The actual effect is similar to a mass participation content creation contest. Users compete to study the project, publish in-depth analysis or unique insights, aiming to reach the ranking to gain returns; the project team gains a large amount of high-quality UGC (user-generated content) at a relatively low cost (such as promising token airdrops or prizes for top-ranking users). These contents are shared by users on public platforms like Twitter, often having more dissemination power and persuasiveness — after all, this is not cold advertising, but the real voices of community members (even with incentive factors, the content is user-created). This model is called "Proof-of-Attention" in the social version: those who rank high on the leaderboard are seen as providing high-value information, thus receiving deserved rewards.
Whether this approach is labeled as InfoFi or SocialFi, it is actually reshaping the way projects are propagated. Marketing is no longer entirely dominated by centralized teams, but becomes a community-driven collective creation. The role of the project team also changes from traditional ad sponsors to initiators and reward providers of community activities.

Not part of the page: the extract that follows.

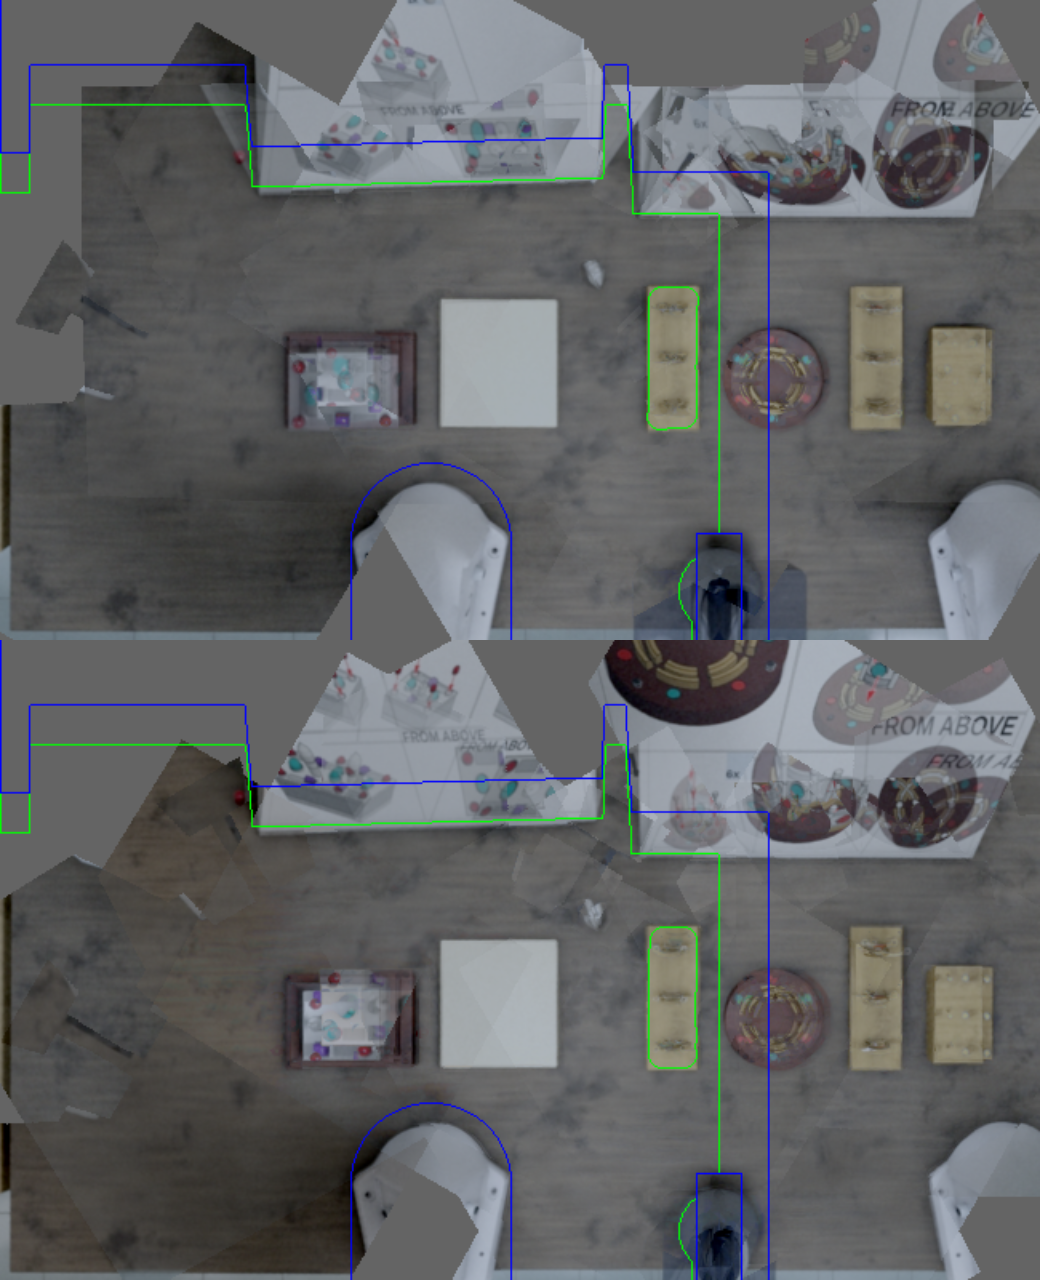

In the InfoFi ecosystem, the role of traditional crypto KOLs also changes. On one hand, top KOLs still play a significant role: for example, figures like Vitalik, jesse.base, etc., still rank highly on the Yapper leaderboard, indicating that those with genuine insights and a large following can still lead the topic. On the other hand, these KOLs now face an open competition environment: every time they speak, their performance is objectively recorded and scored by the algorithm, with scores clearly visible. For genuine KOLs with valuable content, this is a positive incentive; however, those who previously relied solely on fame without producing substantial content may see their influence gradually weakened in the InfoFi mechanism. Because if they only post advertisement posts and don't get points, and don't actively participate in discussions, their ranking on the leaderboard will drop and they will be seen as "without substance." As a result, KOLs are forced to be more proactive and sincere in participating in community discussions, otherwise they may be overtaken by others.
Jesse observed that some mid-tier KOLs have already achieved "upgrades" through Kaito. They may not have as many followers as top V's, but due to their diligent production of high-quality content, they are ranked higher on the leaderboard, gaining exposure comparable to top V's. This challenges the traditional KOL influence structure: influence is no longer solely determined by follower count, but also by content value and reputation. It can be compared to a "influence mining" process — KOLs "mine" influence points (Yap) by continuously contributing high-quality information. Compared to relying solely on long-term follower accumulation, this model makes influence acquisition more multidimensional and dynamic.
At the same time, the monetization model of KOLs is also transforming. In the past, big V's mainly made money by promoting projects for payment. Now, they have another channel: accumulating Yap points to wait for future redemption (e.g., exchanging them for the platform token KAITO). In the short term, Yap points cannot be directly monetized, but they are given a high expected value (there is already a secondary market where this expectation is discounted). Since Yap is scarce and difficult to obtain, many KOLs invest time on Kaito to stay active, similar to early participation in "mining" to gain future benefits.
When some projects (like Berachain) target the Top Yapper on Kaito for airdrop rewards, KOLs have more motivation to maintain their top positions on the leaderboard to gain these additional benefits. This indirectly reduces the need for project teams to pay KOLs directly for advertising: instead of spending money to have big V's post an advertisement, they can allocate part of the budget as community rewards to encourage people to discuss on Kaito; KOLs can also benefit. In this way, the relationship between KOLs and project teams shifts from traditional client-vendor to partners jointly participating in community operations. KOLs must demonstrate their genuine insights about the project to gain community recognition, while project teams are happy to see KOLs drive more people to discuss their project. Both parties interact on an open platform, with more transparent and visible information.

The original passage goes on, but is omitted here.